“And,” answered he, making a strong effort to appear calm, “if I follow your advice, will you allow me to see you once more before you go?”
“I shall remain here another week, and shall, during that time, always be ready to receive you.”
“Thank you. Good-bye.”
“Good-bye.”
Ralph carefully avoided all the fashionable thoroughfares; he felt degraded before himself, and he had an idea that every man could read his humiliation in his countenance. Now he walked on quickly, striking the sidewalk with his heels; now, again, he fell into an uneasy, reckless saunter, according as the changing moods inspired defiance of his sentence, or a qualified surrender. And, as he walked on, the bitterness grew within him, and he pitilessly reviled himself for having allowed himself to be made a fool of by “that little country goose,” when he was well aware that there were hundreds of women of the best families of the land who would feel honored at receiving his attentions. But this sort of reasoning he knew to be both weak and contemptible, and his better self soon rose in loud rebellion.
“After all,” he muttered, “in the main thing she was right. I am a miserable good-for-nothing, a hot-house plant, a poor stick, and if I were a woman myself, I don’t think I should waste my affections on a man of that calibre.”
Then he unconsciously fell to analyzing Bertha’s character, wondering vaguely that a person who moved so timidly in social life, appearing so diffident, from an ever-present fear of blundering against the established forms of etiquette, could judge so quickly, and with such a merciless certainty, whenever a moral question, a question of right and wrong, was at issue. And, pursuing the same train of thought, he contrasted her with himself, who moved in the highest spheres of society as in his native element, heedless of moral scruples, and conscious of no loftier motive for his actions than the immediate pleasure of the moment.

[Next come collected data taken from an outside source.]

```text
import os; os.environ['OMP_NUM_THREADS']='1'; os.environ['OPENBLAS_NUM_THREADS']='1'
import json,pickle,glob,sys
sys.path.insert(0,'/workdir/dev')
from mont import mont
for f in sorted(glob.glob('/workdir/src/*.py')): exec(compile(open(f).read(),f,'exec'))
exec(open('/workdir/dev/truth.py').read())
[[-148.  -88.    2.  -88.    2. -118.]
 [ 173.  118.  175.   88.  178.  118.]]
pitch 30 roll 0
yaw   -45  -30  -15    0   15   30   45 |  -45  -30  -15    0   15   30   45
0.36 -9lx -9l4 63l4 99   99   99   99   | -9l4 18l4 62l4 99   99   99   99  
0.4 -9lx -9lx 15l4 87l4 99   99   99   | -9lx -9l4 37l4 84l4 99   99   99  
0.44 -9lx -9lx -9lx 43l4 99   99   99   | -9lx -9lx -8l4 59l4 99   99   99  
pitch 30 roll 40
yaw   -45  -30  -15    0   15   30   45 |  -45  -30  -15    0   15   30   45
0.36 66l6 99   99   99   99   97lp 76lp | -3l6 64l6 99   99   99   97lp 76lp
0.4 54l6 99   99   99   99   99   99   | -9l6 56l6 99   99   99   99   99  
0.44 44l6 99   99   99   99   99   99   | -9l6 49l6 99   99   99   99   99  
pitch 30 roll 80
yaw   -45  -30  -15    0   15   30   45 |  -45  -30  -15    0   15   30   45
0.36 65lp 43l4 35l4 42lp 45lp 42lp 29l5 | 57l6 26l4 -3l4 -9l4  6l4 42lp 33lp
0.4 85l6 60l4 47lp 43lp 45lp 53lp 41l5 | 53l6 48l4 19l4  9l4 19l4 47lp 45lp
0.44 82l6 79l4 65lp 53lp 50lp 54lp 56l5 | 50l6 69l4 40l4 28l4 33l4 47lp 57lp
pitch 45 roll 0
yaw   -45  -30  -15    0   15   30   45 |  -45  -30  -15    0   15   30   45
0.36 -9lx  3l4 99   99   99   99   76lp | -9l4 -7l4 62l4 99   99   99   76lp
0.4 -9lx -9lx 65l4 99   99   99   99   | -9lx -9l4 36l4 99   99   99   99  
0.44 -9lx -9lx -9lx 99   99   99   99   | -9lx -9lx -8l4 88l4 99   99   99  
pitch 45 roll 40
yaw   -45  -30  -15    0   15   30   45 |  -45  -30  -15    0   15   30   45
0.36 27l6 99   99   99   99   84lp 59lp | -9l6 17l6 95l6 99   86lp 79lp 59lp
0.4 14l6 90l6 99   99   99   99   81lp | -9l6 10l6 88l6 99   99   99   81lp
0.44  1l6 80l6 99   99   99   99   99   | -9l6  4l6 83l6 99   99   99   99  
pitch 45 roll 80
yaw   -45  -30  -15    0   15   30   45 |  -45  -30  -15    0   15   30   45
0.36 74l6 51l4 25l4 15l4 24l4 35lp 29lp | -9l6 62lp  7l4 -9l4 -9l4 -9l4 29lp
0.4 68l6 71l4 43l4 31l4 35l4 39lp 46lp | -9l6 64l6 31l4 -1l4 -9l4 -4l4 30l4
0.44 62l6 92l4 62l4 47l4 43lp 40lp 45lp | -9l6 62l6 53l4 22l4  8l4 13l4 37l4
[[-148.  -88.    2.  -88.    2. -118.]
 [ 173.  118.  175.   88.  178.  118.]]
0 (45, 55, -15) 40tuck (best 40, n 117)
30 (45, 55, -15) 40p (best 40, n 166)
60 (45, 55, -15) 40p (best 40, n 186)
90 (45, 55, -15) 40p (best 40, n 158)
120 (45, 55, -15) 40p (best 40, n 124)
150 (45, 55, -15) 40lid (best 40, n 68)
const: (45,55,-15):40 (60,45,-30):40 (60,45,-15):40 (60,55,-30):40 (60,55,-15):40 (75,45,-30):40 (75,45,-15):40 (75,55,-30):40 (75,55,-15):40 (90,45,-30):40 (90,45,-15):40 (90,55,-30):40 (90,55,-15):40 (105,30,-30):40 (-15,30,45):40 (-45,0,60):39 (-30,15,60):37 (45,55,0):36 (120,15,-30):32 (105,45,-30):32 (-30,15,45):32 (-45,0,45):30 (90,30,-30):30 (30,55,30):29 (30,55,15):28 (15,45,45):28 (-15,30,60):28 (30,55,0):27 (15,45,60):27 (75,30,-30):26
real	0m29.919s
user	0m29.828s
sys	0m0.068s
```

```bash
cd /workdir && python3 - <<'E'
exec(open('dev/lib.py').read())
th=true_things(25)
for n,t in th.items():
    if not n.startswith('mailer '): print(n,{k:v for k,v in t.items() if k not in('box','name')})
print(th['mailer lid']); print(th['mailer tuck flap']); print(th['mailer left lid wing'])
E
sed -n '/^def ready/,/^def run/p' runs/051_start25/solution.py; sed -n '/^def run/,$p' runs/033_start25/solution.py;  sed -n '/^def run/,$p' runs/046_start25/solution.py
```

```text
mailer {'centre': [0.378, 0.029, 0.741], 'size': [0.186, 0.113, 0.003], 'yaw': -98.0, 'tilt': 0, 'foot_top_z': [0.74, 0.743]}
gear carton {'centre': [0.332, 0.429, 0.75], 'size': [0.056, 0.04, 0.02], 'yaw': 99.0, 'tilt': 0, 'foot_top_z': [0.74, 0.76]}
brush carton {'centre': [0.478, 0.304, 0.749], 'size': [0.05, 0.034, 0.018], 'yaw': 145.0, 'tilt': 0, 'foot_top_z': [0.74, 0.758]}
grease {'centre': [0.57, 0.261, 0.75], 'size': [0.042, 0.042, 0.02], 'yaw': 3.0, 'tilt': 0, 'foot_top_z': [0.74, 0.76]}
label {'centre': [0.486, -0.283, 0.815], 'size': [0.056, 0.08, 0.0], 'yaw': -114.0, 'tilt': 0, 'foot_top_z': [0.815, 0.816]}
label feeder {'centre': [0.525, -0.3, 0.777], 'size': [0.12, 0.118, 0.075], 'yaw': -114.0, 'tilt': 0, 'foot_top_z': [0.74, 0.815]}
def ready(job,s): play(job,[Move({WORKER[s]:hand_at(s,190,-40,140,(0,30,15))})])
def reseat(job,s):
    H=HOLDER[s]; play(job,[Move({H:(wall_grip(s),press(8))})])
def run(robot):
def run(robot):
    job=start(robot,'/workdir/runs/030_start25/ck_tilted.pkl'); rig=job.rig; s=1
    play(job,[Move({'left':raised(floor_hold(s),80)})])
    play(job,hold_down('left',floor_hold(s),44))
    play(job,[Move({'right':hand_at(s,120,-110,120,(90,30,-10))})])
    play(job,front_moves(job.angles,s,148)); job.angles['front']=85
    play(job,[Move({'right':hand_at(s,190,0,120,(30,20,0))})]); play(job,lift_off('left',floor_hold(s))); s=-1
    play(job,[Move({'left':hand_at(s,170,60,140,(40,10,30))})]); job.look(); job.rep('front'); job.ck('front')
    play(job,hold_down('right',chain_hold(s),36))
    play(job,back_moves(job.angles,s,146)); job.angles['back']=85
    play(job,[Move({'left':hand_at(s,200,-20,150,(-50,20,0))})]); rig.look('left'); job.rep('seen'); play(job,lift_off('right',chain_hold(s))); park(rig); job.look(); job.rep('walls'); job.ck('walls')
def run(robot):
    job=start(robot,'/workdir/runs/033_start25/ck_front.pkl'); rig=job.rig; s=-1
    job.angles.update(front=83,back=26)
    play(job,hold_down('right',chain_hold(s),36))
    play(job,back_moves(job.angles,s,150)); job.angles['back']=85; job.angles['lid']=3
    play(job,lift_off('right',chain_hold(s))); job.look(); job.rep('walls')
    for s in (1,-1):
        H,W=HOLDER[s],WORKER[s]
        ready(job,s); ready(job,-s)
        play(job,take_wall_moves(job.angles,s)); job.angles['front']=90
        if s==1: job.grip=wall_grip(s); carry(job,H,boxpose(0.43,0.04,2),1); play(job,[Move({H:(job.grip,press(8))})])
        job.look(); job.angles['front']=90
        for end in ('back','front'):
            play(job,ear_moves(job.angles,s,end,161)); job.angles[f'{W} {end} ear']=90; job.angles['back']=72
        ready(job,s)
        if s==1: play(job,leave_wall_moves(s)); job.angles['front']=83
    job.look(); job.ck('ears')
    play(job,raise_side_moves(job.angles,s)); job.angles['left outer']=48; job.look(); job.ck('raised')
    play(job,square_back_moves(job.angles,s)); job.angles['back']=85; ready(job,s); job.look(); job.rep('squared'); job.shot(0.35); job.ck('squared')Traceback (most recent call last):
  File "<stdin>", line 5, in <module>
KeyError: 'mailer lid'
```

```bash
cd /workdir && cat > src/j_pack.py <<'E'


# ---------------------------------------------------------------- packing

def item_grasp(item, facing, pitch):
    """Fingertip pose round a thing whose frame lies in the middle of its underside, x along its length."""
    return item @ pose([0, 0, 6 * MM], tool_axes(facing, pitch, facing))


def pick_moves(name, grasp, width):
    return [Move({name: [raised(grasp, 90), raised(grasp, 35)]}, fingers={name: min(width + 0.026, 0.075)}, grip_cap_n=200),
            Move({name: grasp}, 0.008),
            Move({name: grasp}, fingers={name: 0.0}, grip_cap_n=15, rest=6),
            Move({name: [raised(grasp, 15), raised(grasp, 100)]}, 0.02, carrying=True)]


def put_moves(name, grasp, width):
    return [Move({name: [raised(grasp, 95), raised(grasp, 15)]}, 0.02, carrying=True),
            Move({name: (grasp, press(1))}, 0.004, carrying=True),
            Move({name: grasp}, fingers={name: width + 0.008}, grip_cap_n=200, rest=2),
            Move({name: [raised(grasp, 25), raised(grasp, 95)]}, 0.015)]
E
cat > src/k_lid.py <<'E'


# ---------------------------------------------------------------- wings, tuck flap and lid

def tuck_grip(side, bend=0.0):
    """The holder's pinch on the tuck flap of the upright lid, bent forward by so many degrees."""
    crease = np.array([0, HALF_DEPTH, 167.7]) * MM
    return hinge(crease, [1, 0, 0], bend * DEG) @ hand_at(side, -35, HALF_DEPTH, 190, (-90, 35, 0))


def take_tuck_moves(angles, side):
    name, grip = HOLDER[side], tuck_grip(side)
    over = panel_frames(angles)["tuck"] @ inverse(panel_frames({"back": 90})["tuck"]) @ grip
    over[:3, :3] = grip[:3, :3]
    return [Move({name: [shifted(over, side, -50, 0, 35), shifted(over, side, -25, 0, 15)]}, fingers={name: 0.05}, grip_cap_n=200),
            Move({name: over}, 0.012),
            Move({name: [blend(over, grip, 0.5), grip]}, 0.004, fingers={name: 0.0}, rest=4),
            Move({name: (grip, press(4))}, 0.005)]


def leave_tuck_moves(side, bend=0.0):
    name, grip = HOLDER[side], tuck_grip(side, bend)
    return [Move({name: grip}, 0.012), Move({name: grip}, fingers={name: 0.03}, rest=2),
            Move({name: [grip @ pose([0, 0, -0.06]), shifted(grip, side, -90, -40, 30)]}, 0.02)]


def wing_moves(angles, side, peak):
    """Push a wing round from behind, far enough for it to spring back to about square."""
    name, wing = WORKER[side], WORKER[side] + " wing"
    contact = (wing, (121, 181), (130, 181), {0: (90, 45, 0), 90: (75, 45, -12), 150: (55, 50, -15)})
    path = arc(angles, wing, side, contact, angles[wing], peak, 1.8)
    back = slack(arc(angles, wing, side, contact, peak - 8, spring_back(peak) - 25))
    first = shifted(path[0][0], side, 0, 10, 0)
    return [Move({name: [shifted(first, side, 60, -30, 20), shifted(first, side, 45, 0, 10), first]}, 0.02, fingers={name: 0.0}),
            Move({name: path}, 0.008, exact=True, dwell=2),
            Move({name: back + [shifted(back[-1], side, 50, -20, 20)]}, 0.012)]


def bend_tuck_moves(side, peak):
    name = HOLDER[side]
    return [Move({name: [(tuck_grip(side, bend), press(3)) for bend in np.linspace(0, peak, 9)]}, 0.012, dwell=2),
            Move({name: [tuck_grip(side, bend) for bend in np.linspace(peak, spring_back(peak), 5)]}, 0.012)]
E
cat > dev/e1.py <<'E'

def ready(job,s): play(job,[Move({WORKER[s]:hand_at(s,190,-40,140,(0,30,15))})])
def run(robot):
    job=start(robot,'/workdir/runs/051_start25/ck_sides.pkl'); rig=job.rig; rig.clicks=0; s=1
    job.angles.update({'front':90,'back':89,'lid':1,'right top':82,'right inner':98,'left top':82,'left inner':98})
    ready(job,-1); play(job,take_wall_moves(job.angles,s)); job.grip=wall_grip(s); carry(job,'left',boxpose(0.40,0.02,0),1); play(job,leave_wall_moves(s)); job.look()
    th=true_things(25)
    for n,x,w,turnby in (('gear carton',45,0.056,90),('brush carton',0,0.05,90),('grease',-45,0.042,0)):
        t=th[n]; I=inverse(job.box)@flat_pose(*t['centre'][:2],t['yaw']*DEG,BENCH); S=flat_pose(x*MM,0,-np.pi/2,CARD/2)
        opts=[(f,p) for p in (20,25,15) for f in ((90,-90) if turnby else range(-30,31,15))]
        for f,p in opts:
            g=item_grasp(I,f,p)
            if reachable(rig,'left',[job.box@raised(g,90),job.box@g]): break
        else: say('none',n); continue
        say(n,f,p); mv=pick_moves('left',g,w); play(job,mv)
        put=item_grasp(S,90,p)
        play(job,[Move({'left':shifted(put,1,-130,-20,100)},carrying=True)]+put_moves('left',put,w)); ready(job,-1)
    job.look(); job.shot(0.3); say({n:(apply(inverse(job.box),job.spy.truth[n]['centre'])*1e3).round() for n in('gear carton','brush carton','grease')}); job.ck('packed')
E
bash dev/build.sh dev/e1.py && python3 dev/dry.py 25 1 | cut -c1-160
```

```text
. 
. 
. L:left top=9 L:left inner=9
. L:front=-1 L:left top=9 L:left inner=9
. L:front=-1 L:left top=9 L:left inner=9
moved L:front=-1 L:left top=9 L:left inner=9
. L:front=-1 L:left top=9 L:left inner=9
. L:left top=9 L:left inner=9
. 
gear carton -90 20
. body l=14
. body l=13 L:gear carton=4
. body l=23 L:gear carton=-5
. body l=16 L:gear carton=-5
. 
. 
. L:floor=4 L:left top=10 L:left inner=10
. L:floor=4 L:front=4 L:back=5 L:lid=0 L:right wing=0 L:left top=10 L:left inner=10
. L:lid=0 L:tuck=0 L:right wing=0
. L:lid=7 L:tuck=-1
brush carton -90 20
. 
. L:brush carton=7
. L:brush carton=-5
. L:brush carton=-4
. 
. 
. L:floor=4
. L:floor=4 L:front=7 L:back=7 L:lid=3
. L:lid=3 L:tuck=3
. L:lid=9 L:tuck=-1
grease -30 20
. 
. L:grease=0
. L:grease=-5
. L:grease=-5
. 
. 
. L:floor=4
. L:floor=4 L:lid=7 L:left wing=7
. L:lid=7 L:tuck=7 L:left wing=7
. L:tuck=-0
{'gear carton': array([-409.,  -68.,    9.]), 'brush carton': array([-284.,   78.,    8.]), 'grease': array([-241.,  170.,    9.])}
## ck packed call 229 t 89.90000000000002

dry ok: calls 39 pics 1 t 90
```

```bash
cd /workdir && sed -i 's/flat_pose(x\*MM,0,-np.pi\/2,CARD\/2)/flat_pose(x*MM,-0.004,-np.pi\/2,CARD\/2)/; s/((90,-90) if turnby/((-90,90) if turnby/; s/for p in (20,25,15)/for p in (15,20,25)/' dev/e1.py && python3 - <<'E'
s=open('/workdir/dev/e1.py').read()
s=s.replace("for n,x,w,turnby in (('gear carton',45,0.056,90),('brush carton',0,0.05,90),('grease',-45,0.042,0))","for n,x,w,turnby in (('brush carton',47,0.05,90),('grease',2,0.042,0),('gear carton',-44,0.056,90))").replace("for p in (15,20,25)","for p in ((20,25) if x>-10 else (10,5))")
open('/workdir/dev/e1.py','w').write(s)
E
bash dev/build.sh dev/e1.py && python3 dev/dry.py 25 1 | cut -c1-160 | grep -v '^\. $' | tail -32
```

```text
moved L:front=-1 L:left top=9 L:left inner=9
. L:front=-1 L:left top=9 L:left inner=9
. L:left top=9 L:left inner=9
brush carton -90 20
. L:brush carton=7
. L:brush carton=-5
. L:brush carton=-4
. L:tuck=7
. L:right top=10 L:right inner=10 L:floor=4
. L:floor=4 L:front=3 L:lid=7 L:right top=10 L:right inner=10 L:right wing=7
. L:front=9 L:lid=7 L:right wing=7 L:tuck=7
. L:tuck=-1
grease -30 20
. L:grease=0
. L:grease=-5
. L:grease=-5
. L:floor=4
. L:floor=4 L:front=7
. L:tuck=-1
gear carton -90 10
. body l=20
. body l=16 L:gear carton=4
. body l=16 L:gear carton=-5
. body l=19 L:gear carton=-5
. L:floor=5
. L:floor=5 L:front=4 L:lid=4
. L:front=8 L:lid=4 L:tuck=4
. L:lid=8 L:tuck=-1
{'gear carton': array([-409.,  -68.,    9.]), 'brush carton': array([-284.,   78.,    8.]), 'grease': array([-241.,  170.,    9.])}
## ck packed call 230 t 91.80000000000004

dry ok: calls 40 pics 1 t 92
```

As Ralph turned the corner of a street, he heard himself hailed from the other sidewalk by a chorus of merry voices.
“Ah, my dear Baroness,” cried a young man, springing across the street and grasping Ralph’s hand (all his student friends called him the Baroness), “in the name of this illustrious company, allow me to salute you. But why the deuce—what is the matter with you? If you have the Katzenjammer, [7] soda-water is the thing. Come along,—it’s my treat!”
The students instantly thronged around Ralph, who stood distractedly swinging his cane and smiling idiotically.